Homeless observations

  • The Dropout is based on the eponymous podcast from ABC News. I would also recommend John Carreiro’s Bad Blood: Secrets and Lies in Silicon Launch, which many consider to be the final text of Theranos.
  • One of the best exchanges comes at the beginning of episode three, when customs ask Sunny what his profession is and he replies, “I don’t have one.” Again, we are faced with the question of what a person actually does.

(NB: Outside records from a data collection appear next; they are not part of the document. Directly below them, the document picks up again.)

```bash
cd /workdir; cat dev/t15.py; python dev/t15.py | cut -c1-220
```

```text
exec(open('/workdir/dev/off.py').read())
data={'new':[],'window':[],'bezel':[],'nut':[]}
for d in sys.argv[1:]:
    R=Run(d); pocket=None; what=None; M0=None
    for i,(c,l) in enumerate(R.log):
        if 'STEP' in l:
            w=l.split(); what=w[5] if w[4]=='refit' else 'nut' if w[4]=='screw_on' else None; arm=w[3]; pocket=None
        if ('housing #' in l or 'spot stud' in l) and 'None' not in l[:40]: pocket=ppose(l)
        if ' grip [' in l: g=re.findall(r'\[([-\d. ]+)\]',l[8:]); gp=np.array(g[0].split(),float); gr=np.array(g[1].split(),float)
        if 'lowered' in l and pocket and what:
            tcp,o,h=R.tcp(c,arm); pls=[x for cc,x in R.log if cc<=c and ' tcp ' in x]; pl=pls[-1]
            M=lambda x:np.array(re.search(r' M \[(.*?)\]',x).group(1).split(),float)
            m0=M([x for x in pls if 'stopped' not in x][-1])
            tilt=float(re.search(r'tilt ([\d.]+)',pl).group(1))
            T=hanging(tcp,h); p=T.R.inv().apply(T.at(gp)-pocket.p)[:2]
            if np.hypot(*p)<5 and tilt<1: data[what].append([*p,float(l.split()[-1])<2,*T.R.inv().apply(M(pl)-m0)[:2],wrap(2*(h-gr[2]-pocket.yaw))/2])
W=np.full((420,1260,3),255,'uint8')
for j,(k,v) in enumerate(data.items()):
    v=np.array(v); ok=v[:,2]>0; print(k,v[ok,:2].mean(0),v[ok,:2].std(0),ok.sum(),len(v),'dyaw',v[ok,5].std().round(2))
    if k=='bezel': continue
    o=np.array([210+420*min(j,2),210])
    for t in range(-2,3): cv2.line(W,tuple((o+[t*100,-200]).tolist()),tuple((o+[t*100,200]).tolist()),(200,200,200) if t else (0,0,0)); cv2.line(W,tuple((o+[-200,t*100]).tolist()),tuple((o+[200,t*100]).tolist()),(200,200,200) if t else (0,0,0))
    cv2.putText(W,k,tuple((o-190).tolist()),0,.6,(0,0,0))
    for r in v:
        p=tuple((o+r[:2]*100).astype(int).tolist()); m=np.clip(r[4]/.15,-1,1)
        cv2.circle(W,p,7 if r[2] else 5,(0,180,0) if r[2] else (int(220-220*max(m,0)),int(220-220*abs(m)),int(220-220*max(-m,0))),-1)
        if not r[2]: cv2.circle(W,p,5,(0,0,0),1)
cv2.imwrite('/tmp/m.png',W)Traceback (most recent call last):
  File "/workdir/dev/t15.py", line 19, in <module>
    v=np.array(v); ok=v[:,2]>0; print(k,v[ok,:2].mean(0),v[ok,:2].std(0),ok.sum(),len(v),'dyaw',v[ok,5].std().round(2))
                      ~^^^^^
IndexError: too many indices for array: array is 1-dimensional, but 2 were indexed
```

  • Shawolter’s comedic moments do appear in episode 2, where Elizabeth makes everyone give dozens of blood samples by finger pricking. Bandaged fingers and piles of bloody tissue? Fun.
  • What’s going on with this soundtrack? We recklessly jump between the nostalgia of the 90’s (LEN), the ambient (Juliana Barwick), the country (Alabama), dance-pop (Robin) and a whole bunch of late indies (Passion Pit, Wolf Parade). Choose a mood and stick to it.
  • However, Seyfried’s dance moves, like Gumby’s, are a pleasure.
  • Elizabeth: “I don’t feel the way other people feel.” I hope they irritate this thought more because I still don’t see it in Seyfried’s performance.